その結果、呪霊・呪詛師側が、国外から天内理子と黒井美里を拉致し、夏油傑をおびき出すために待機していたビルに阿部高和が襲撃、小物とみなしていた一人の青年により計画が瓦解するという、呪霊・呪詛師側にとっては悪夢のようなできごとが発生した。
「うほ、いい男ばっかりじゃないの。とことん楽しませてやるからな。領域展開【くそみそテクニック】」
襲撃した阿部高和が領域を展開した瞬間、世界が一変した。
公園の公衆トイレにベンチ。そこに阿部高和が約20年近く掘り続け、ガチホモに目覚めた被害者たちが見渡す限り集結していた。
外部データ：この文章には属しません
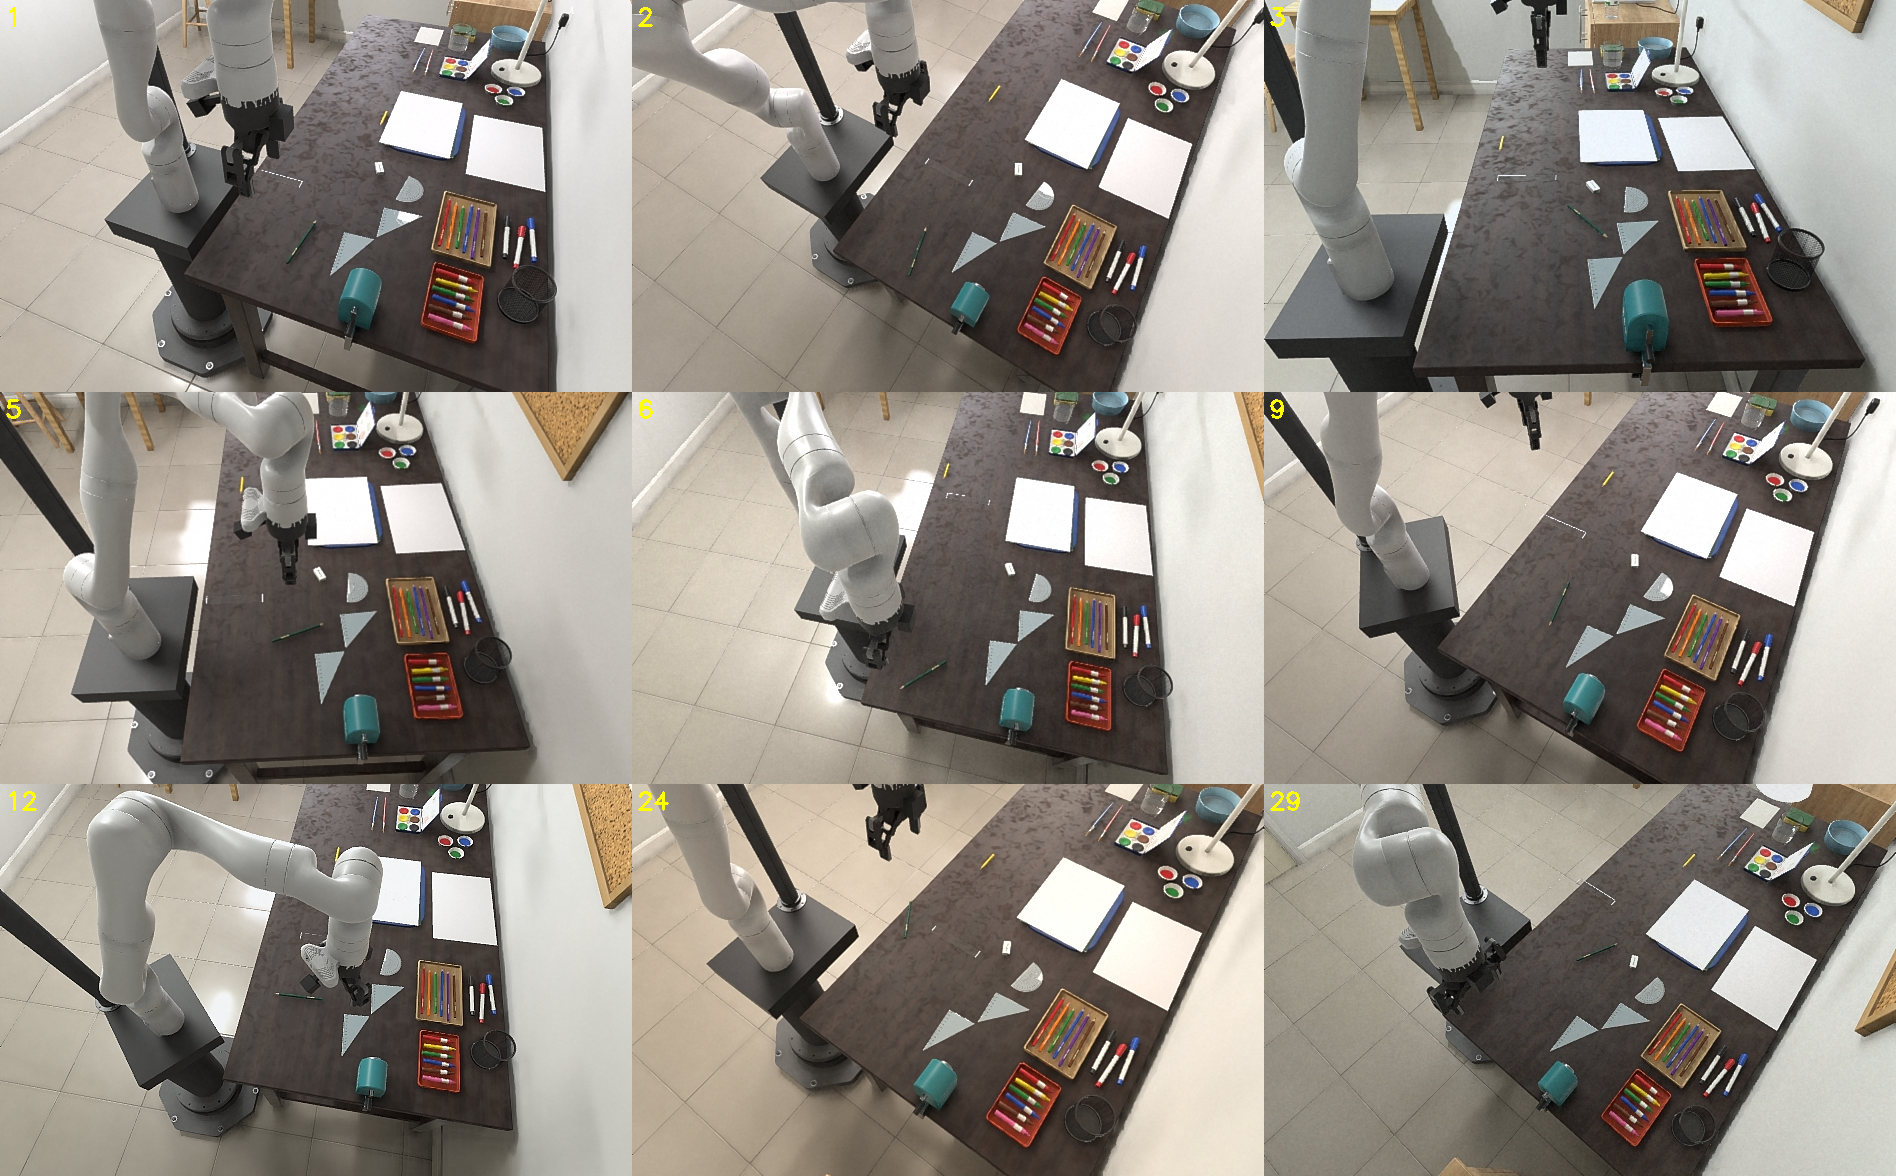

阿部高和の領域展開【くそみそテクニック】。それは阿部に掘られたことにより、ガチホモに目覚めた人間、呪霊を阿部と同水準の能力を持たせ、一時的に召喚するハッテン場構築能力である。そして、有効範囲は阿部が指定した範囲にほぼ無限に拡大可能であるため、場所さえ特定できれば、即展開可能といる利点がある。
この領域展開の恐ろしい部分は阿部が掘れば、掘るほど人数が増え、全員が阿部と同じスペックで召喚されることである。
「儂に触れるな!な、なんだこれは、身体が動かん」
漏瑚は既にガチの虜だ
「待て、私に穴などない。擦り付けるな!」
陀艮は既にガチの虜だ。
くそみそテクニックの有効範囲の拡大に伴い、周辺で待機していた呪霊・呪詛師たちが虜になり、公衆トイレに向かって列を作って歩いていく。顔は引き攣り、嫌だと懸命に拒否しているものの、徐々に公衆トイレに引っ張られていく。領域内にアッーという悲鳴が鳴り響く。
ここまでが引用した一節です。